Some people are trying to put on muscle, many of trying to lose fat, others are trying to add muscle and lose fat at the same time. Building up the oblique muscles, the abdominals, and even the gluteus medius can lower the body fat percentage of the “side handle” and ab area without losing any fat. If your fat levels stay exactly the same as you are gaining muscle you are lowering your percentage of body fat. We can discuss the gluteus medius in another article but I would like to discuss the lower lat and lower back muscles in relation to lowering body fat percentage levels. Regarding the photo of Arnold, if you look at what muscles would cover up fat, ie dilute the body fat percentage, in the “side handle” area you could say that the obliques definitely do, the abs are in the area and their development can’t hurt, the upper/side butt or gluteus medius muscles are definitely in the “side handle” area and their development would dilute the body fat percentage in that area…..but what else?

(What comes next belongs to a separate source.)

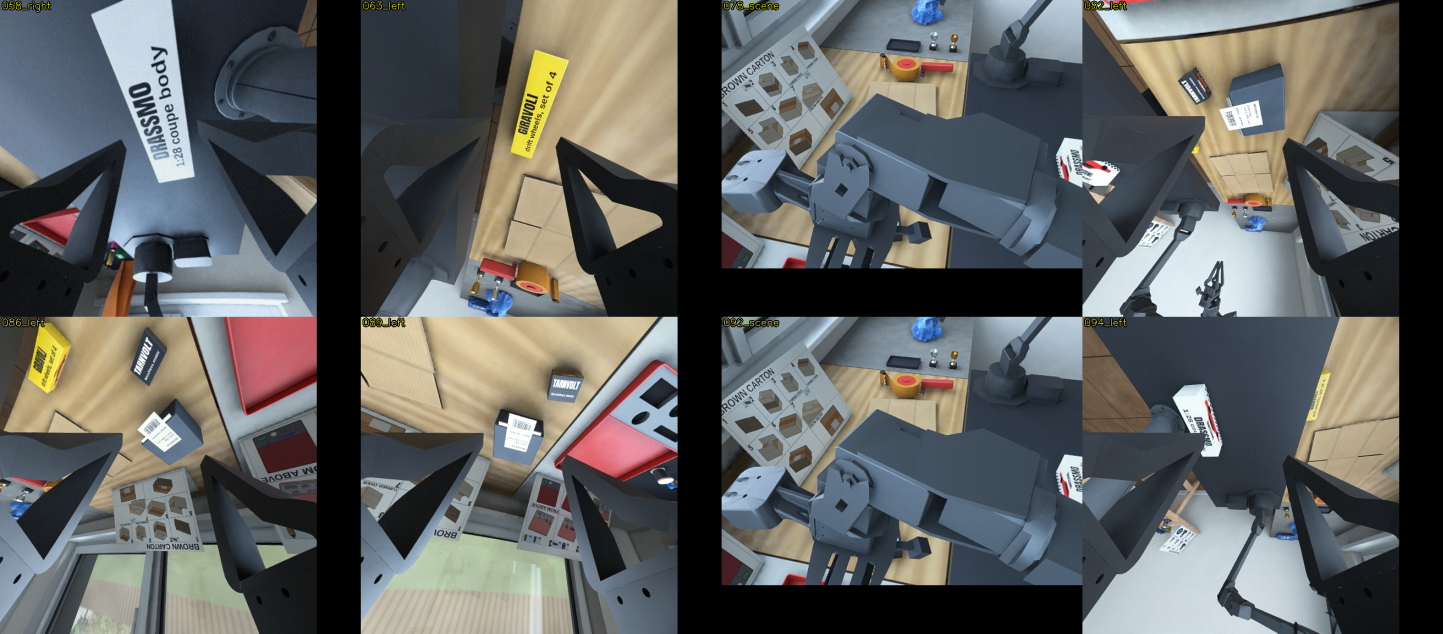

Notice that Arnold’s lower lats flow right into the obliques. The lower lats are an area that you should not neglect if you are trying to improve the look the core or midsection ie the muscle/fat ratio.
Lower lat exercises? The solution can be as simple as keeping an under hand crib when doing lat pulldown exercises(or do chin ups as they are palms up). Keep your hands closer together on the bar and hold the contraction longer at the bottom of the movement-when your elbows are near your oblique are. You can think of that as a “core” exercise as the lats are considered a “minor” core muscles.
“Major muscles included are the pelvic floor muscles, transversus abdominis, multifidus, internal and external obliques, rectusabdominis, erector spinae (sacrospinalis) especially the longissimus thoracis, and the diaphragm. Minor core muscles include thelatissimus dorsi, gluteus maximus, and trapezius.”
For lower back, hyperextensions and/or deadlifts as well as twisting exercises, which affect the obliques as well.